Read Dragonforge Online

Authors: James Maxey

Tags: #General, #Fiction, #Action & Adventure, #Epic, #Fantasy

Dragonforge (45 page)

Rising atop this mountain of flesh was Ragnar, his beard and hair caked with gore, his body a network of cuts and gashes. He fought with twin scimitars, his eyes flashing with holy fury as he hacked at every dragon that climbed up the mound toward him. The dragons seemed to understand that killing him was their last hope of holding the city. They kept climbing up, and only the slipperiness of the slope and Ragnar’s superior position were keeping him alive. Ragnar slashed savagely at two dragons who climbed before him, but seemed unaware of a third to his back. Pet drew his bow and took careful aim. The dragon was partially blocked by Ragnar. If he was off by inches, he’d kill the prophet instead of the dragon. He imagined the arrow sticking out of the dragon’s throat, in the gap between its breast-plate and its helmet. He let the arrow fly.

He didn’t even see it hit, but the dragon suddenly toppled backwards. Ragnar was safe. Again and again, Pet placed the arrows in his quiver against the bowstring and imagined a dragon dying.

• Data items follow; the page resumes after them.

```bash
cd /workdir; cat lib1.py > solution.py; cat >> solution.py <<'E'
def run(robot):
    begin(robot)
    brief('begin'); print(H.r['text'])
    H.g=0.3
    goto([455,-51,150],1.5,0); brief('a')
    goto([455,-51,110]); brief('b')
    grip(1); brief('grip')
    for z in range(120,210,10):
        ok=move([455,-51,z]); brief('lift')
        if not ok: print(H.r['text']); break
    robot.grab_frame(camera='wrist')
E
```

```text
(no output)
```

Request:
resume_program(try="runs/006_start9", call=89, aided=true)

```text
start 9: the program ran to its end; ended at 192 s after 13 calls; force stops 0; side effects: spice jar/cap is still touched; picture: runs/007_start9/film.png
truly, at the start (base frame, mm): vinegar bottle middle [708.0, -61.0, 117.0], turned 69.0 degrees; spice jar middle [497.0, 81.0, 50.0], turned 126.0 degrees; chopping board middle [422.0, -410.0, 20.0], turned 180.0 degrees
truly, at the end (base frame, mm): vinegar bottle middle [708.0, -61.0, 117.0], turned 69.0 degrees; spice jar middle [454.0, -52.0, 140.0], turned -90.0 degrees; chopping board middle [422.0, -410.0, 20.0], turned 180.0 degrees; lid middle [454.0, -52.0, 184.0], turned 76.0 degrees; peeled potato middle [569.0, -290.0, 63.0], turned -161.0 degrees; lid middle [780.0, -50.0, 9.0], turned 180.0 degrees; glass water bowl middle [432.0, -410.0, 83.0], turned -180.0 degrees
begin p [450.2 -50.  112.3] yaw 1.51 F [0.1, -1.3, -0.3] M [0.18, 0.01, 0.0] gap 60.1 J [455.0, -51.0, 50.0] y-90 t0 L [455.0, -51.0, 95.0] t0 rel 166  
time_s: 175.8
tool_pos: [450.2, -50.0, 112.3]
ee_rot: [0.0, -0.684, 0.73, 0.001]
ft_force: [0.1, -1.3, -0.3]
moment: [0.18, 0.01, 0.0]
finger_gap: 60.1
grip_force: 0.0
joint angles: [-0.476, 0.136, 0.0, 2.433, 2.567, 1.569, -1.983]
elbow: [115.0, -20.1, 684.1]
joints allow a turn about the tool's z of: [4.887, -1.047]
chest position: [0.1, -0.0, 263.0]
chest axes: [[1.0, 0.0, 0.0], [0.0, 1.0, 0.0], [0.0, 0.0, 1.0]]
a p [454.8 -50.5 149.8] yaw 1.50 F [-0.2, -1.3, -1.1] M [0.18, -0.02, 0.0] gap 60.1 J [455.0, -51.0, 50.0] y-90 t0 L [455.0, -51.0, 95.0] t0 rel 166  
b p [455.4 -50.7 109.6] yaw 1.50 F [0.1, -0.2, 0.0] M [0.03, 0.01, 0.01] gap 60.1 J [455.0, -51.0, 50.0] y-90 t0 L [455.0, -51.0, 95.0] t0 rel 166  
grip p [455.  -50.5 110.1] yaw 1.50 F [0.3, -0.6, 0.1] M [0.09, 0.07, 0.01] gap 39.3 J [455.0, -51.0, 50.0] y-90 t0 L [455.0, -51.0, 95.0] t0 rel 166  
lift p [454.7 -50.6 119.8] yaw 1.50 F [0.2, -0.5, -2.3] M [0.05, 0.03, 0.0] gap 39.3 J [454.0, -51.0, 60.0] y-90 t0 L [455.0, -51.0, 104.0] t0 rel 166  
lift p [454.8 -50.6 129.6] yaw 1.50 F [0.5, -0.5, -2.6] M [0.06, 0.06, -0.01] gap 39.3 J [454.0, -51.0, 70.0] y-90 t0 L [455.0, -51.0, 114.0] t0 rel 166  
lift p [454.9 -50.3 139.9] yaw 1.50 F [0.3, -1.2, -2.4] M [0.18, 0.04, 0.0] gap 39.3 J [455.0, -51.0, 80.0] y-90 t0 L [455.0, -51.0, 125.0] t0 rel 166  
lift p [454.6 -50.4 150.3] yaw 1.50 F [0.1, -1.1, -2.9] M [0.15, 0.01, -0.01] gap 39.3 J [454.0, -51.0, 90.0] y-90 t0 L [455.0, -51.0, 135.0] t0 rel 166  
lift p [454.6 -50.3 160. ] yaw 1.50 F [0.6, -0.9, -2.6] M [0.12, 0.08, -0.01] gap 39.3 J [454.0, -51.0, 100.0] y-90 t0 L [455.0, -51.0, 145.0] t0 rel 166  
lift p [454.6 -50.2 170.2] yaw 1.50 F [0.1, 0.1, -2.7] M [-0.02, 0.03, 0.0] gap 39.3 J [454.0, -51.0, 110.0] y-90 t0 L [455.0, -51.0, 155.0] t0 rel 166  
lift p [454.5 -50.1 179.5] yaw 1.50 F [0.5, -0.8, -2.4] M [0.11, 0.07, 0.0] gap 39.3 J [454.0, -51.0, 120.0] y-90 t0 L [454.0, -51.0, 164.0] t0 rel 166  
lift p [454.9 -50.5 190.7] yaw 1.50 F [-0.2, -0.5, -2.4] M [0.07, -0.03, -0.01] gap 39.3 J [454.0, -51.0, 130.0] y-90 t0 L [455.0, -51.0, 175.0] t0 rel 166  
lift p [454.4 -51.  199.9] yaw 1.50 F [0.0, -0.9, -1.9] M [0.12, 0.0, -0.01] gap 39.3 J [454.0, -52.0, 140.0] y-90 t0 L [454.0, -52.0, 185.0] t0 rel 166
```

Moments later, his quiver was empty and the battle was over. The armored dragons who’d made the final stand were dead. Ragnar’s men spread out, going from door to door, hunting for any dragons who might still be cowering within.

Ragnar fell to his knees atop the mountain of corpses. At first, Pet thought the hairy man he was succumbing to his wounds. The prophet instead pressed his palms together and closed his eyes, giving thanks to his unseen Lord for the victory they had achieved this night.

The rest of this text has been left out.